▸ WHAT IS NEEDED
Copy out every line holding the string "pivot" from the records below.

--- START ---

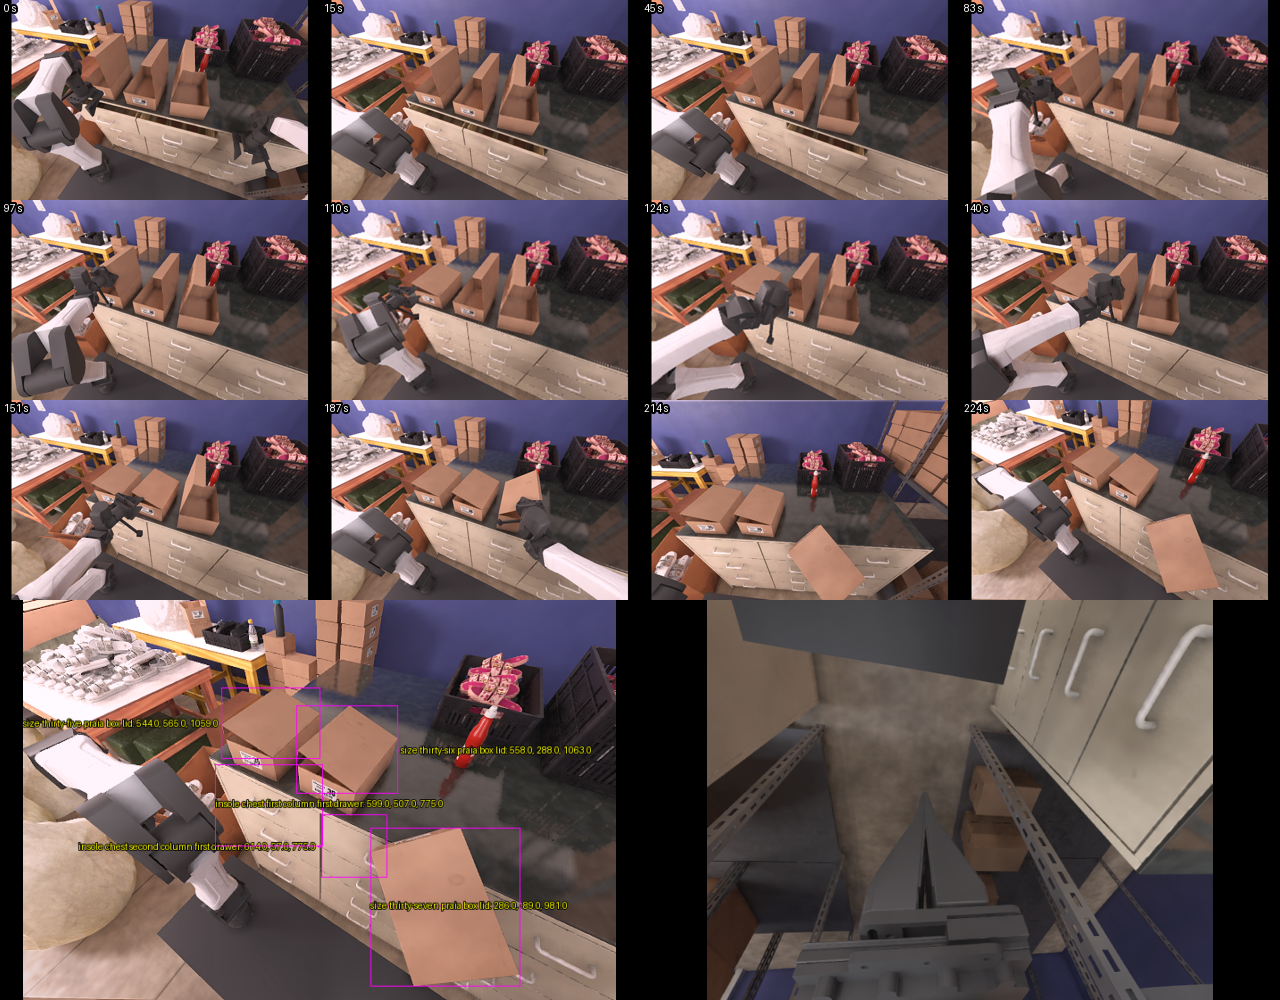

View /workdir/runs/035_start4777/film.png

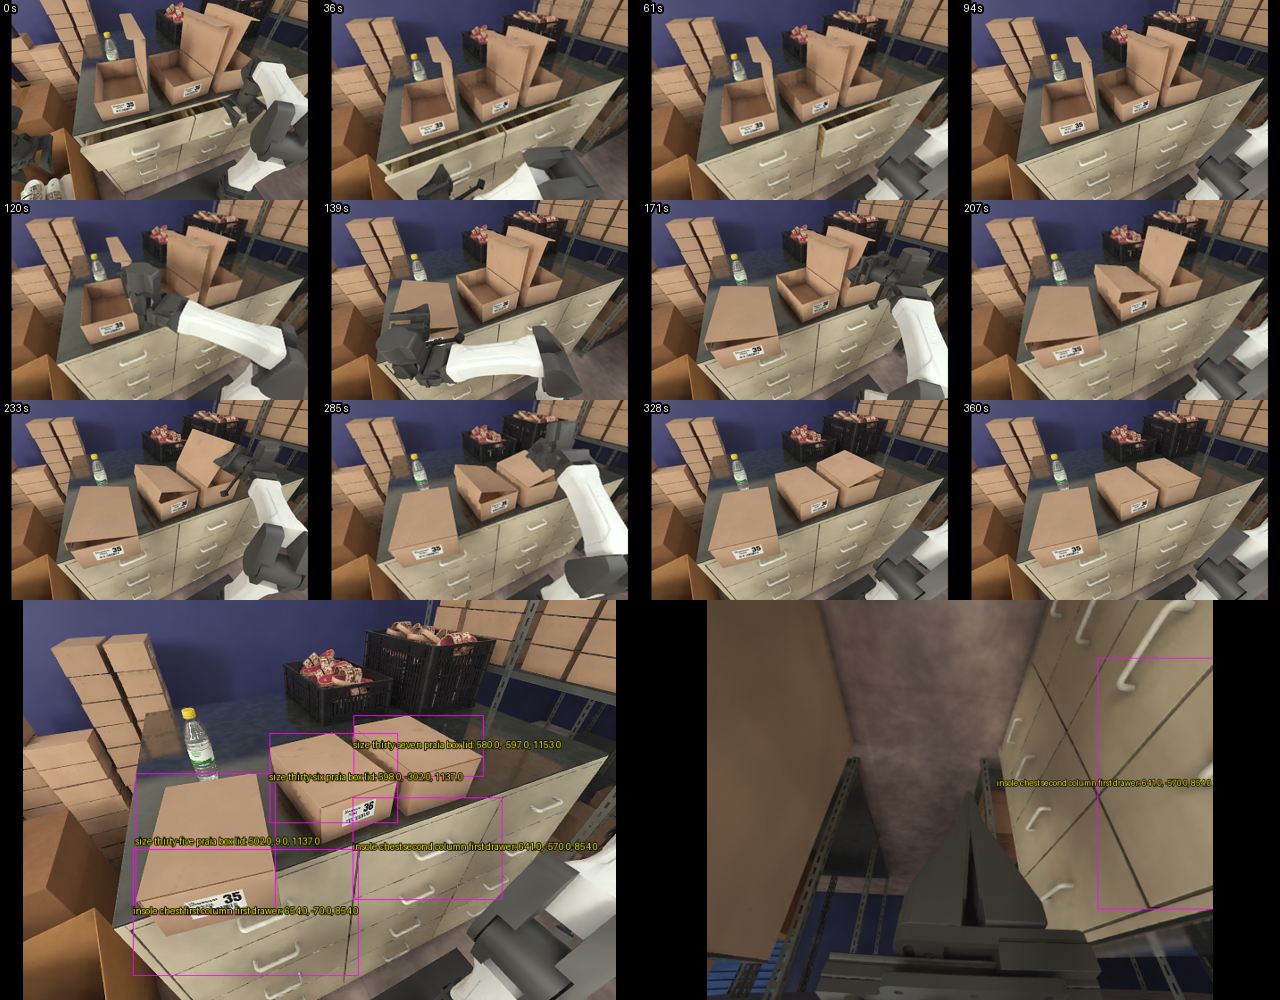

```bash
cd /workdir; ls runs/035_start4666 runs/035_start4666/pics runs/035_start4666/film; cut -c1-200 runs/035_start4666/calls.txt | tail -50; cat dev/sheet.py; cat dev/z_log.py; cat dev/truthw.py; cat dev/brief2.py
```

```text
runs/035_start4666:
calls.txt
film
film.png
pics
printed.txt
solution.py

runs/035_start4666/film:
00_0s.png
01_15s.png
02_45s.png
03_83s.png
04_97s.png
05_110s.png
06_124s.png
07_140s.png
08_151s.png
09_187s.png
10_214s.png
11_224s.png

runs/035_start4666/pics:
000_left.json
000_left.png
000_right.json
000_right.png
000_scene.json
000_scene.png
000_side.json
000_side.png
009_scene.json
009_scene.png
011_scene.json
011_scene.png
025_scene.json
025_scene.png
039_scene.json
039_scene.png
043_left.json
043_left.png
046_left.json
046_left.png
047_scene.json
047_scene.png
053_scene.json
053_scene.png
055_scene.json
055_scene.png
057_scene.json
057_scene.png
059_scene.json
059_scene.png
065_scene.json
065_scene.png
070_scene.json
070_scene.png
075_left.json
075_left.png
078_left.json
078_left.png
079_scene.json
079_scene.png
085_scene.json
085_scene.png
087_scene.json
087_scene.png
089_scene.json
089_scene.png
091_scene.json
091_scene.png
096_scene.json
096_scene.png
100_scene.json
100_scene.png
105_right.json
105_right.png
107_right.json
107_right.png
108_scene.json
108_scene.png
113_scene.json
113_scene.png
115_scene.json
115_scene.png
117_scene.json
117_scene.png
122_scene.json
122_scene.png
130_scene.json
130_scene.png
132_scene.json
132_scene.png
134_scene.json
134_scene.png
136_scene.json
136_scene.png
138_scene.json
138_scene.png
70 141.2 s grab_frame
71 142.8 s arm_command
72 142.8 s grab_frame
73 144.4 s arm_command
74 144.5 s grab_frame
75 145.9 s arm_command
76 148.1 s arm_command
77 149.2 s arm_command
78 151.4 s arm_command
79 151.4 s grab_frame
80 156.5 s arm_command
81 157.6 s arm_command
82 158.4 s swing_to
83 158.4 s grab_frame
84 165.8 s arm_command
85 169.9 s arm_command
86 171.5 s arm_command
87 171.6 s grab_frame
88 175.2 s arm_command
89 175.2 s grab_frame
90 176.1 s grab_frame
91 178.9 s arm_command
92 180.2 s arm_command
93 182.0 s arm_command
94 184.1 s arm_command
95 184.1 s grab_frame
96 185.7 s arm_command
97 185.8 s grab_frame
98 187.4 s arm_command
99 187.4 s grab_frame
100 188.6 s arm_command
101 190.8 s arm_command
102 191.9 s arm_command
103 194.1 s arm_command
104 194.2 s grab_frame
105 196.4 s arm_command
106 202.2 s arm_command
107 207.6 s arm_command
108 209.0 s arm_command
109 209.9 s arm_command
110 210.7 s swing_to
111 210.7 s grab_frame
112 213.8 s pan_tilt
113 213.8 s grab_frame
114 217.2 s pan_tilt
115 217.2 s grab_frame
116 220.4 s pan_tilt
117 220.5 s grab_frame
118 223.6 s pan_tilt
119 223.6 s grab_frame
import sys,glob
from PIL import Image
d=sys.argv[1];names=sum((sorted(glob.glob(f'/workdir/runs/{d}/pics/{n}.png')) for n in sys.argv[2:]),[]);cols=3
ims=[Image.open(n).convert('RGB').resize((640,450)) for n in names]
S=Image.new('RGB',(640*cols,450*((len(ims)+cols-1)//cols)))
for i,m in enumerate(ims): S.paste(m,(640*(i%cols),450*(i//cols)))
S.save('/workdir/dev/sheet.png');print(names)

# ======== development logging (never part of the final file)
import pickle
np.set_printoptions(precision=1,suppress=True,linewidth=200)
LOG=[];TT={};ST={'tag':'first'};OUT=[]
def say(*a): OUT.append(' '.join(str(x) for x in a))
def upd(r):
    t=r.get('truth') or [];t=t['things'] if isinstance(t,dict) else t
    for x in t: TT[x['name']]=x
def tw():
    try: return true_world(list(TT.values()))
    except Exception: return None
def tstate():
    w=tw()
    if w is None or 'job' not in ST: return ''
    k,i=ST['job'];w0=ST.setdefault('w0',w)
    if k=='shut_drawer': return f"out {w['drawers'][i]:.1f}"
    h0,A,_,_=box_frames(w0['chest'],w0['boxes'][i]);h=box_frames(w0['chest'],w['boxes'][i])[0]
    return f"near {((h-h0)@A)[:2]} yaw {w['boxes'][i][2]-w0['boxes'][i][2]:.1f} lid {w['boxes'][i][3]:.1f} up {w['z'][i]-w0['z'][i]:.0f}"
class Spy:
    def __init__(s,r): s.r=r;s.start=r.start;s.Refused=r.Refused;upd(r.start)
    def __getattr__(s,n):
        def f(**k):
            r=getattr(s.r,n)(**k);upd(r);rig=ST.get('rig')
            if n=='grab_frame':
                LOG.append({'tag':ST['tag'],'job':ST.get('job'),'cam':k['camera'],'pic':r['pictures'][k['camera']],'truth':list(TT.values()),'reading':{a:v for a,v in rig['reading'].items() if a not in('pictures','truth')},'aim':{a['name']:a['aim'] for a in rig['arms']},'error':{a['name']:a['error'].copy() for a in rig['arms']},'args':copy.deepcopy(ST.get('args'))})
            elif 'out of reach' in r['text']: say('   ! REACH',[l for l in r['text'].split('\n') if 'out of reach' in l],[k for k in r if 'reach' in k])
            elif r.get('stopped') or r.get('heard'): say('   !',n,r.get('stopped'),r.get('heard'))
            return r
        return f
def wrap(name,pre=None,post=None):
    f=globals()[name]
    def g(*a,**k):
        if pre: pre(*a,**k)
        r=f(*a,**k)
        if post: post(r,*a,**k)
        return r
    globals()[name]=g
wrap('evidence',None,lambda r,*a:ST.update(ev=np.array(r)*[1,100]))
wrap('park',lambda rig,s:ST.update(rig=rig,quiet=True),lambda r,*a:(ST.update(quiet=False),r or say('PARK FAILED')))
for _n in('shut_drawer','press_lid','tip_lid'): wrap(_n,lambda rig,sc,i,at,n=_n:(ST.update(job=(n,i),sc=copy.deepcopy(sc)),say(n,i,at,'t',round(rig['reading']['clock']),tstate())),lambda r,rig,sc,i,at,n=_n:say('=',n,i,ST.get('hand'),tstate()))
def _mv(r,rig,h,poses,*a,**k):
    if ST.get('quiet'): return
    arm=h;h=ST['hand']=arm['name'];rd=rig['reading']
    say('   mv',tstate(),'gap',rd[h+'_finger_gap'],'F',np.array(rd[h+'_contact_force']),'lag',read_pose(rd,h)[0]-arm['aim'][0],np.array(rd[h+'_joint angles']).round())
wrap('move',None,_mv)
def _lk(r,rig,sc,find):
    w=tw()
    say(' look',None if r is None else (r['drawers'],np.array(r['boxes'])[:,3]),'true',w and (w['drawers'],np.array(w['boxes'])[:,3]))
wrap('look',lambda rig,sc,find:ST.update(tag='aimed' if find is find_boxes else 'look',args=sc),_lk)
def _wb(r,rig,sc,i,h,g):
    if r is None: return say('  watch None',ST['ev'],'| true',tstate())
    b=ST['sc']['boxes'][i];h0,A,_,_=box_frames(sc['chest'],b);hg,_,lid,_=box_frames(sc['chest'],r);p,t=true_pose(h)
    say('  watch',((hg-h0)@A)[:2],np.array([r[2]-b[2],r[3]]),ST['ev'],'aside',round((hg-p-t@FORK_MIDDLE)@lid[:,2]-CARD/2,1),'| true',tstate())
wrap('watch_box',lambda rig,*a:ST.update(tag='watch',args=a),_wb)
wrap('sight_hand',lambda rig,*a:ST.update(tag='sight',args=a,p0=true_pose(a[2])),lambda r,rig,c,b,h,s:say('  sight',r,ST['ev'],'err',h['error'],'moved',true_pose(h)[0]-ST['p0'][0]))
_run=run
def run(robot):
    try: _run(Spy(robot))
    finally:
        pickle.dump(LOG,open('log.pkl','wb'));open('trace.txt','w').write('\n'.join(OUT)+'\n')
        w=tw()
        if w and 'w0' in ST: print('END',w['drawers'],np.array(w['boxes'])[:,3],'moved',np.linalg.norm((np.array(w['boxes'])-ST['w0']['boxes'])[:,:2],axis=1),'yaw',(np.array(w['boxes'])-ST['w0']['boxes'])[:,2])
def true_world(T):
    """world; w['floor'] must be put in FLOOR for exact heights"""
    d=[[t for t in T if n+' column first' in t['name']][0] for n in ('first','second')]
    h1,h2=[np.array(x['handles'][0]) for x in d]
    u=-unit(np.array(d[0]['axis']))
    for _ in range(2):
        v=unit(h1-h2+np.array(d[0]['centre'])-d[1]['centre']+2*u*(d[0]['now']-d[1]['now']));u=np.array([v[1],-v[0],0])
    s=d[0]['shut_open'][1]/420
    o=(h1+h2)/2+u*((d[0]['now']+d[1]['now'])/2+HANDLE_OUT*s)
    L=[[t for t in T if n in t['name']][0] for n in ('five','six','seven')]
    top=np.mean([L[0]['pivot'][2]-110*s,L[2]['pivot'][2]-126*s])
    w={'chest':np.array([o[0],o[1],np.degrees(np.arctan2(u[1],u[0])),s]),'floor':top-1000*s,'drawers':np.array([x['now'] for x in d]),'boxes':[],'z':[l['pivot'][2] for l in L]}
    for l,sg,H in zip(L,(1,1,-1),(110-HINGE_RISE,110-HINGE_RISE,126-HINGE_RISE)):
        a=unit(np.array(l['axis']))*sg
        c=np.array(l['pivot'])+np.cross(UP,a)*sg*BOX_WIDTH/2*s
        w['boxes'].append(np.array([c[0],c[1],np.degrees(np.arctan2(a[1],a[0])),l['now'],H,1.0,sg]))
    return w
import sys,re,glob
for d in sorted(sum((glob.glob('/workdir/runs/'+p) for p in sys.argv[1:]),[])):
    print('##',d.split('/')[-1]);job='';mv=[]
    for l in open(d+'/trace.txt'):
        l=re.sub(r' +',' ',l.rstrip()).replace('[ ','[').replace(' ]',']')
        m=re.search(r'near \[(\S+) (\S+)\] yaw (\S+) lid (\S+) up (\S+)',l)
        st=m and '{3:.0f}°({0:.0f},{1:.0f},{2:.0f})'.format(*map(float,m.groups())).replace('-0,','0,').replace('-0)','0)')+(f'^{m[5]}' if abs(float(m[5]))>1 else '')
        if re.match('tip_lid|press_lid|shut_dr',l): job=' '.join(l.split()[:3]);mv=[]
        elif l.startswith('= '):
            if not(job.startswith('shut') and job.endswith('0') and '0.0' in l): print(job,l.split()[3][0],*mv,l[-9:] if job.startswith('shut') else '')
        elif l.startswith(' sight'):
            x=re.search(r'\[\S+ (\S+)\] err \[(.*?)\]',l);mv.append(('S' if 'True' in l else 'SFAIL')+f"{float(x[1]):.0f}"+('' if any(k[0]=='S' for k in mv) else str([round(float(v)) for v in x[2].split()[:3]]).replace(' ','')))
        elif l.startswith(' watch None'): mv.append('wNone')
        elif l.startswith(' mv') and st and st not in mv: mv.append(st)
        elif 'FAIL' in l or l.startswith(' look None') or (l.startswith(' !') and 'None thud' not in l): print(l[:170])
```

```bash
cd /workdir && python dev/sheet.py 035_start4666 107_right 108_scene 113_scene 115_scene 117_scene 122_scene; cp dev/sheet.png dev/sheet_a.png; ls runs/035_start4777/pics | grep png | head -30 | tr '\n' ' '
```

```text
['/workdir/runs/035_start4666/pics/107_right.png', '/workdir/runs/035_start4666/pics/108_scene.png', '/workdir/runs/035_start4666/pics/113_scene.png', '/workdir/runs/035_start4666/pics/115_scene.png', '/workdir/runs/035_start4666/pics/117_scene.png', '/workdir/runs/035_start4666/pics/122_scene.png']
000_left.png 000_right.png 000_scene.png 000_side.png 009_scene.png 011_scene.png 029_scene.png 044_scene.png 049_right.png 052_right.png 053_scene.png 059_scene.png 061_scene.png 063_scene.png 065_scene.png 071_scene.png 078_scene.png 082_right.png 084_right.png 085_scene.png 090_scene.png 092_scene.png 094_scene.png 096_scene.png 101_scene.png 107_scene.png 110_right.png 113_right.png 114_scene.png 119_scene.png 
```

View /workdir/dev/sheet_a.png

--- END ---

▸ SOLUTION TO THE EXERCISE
    top=np.mean([L[0]['pivot'][2]-110*s,L[2]['pivot'][2]-126*s])
    w={'chest':np.array([o[0],o[1],np.degrees(np.arctan2(u[1],u[0])),s]),'floor':top-1000*s,'drawers':np.array([x['now'] for x in d]),'boxes':[],'z':[l['pivot'][2] for l in L]}
        c=np.array(l['pivot'])+np.cross(UP,a)*sg*BOX_WIDTH/2*s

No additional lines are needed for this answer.